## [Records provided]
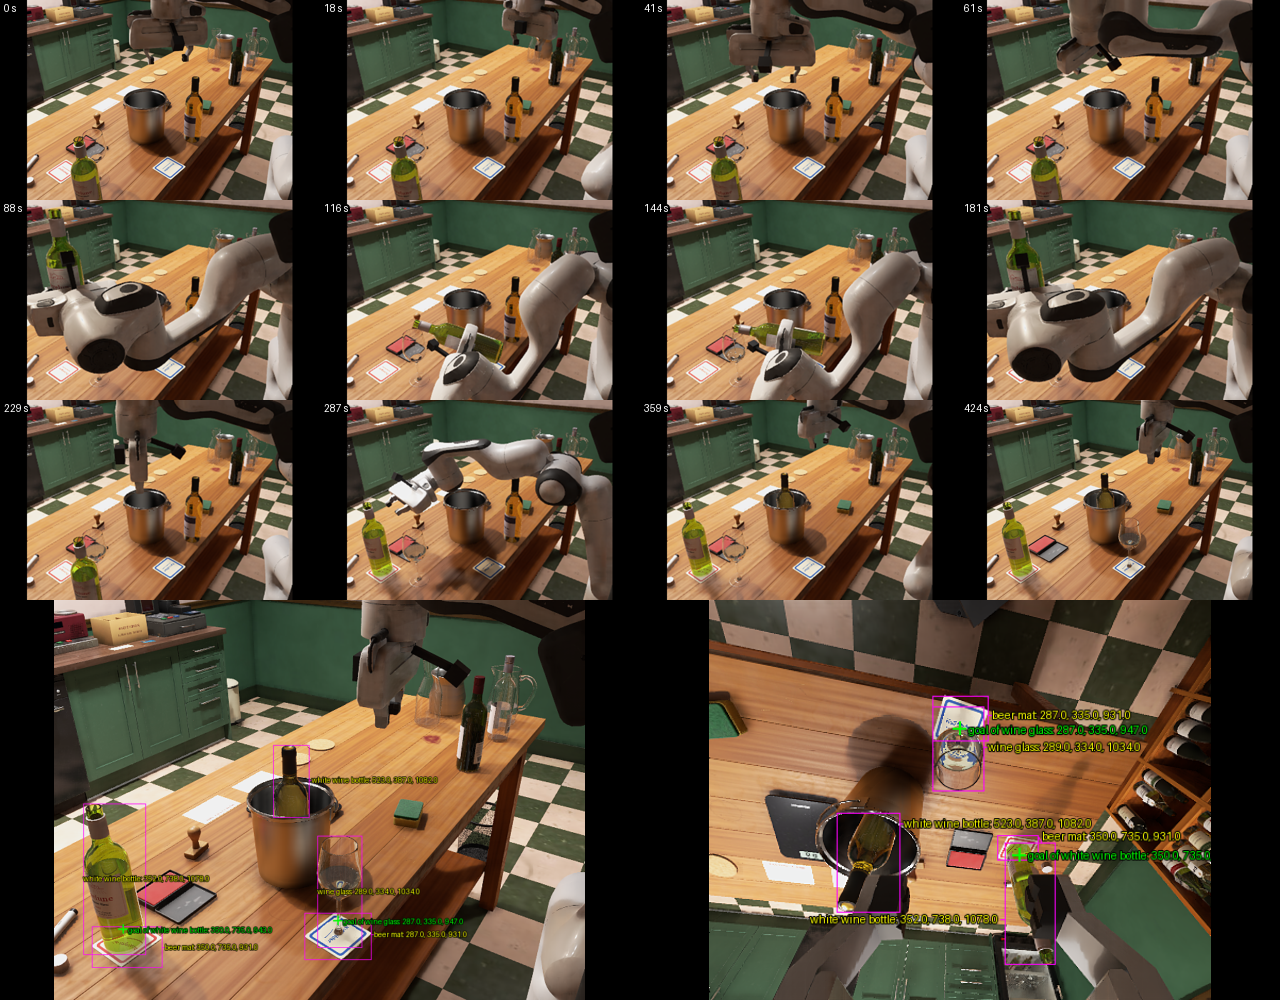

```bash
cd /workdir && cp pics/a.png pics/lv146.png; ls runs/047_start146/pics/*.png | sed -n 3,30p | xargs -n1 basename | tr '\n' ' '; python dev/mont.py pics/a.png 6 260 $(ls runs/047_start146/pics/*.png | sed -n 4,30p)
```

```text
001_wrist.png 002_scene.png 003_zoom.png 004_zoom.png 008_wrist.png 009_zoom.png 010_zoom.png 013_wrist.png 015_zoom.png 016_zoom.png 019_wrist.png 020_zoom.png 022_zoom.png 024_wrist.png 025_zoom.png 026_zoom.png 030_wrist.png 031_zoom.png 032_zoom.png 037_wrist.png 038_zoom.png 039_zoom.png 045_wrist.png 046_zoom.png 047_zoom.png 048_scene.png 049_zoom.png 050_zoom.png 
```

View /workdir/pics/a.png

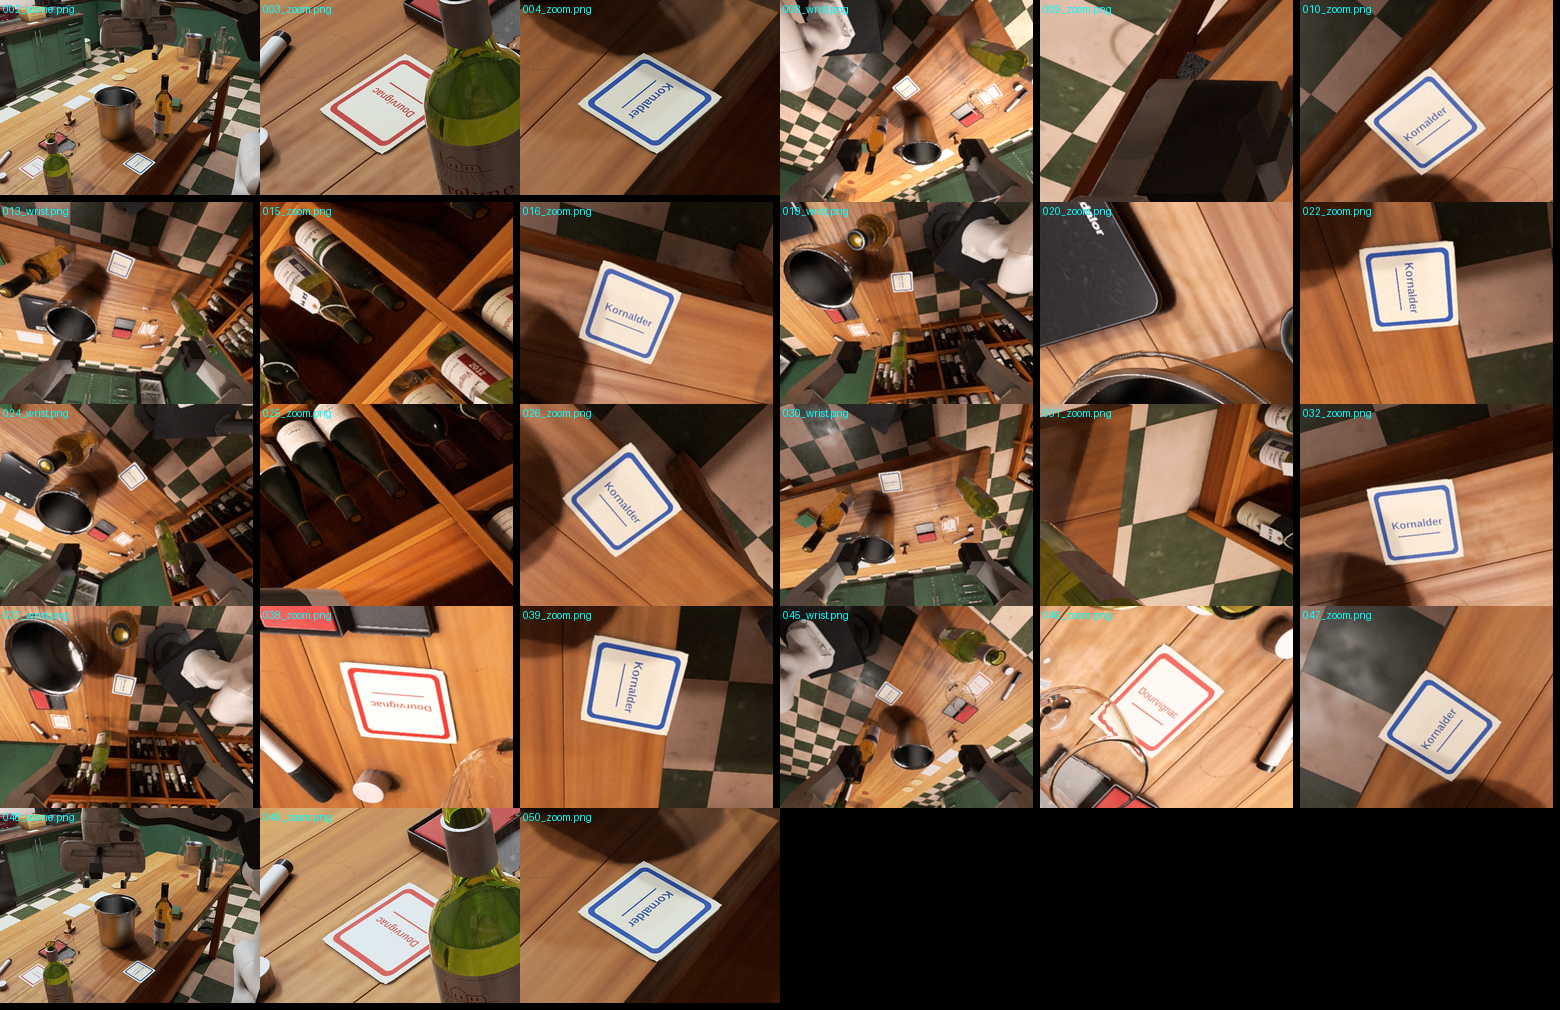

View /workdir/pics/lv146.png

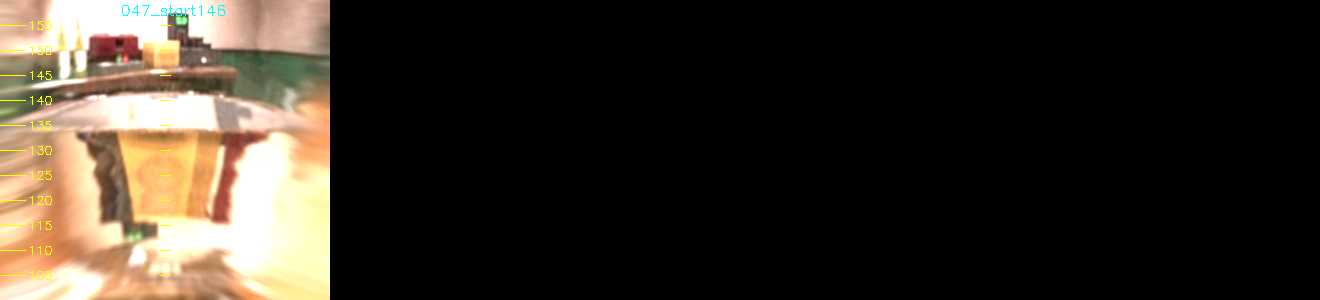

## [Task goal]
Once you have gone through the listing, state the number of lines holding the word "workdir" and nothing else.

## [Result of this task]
3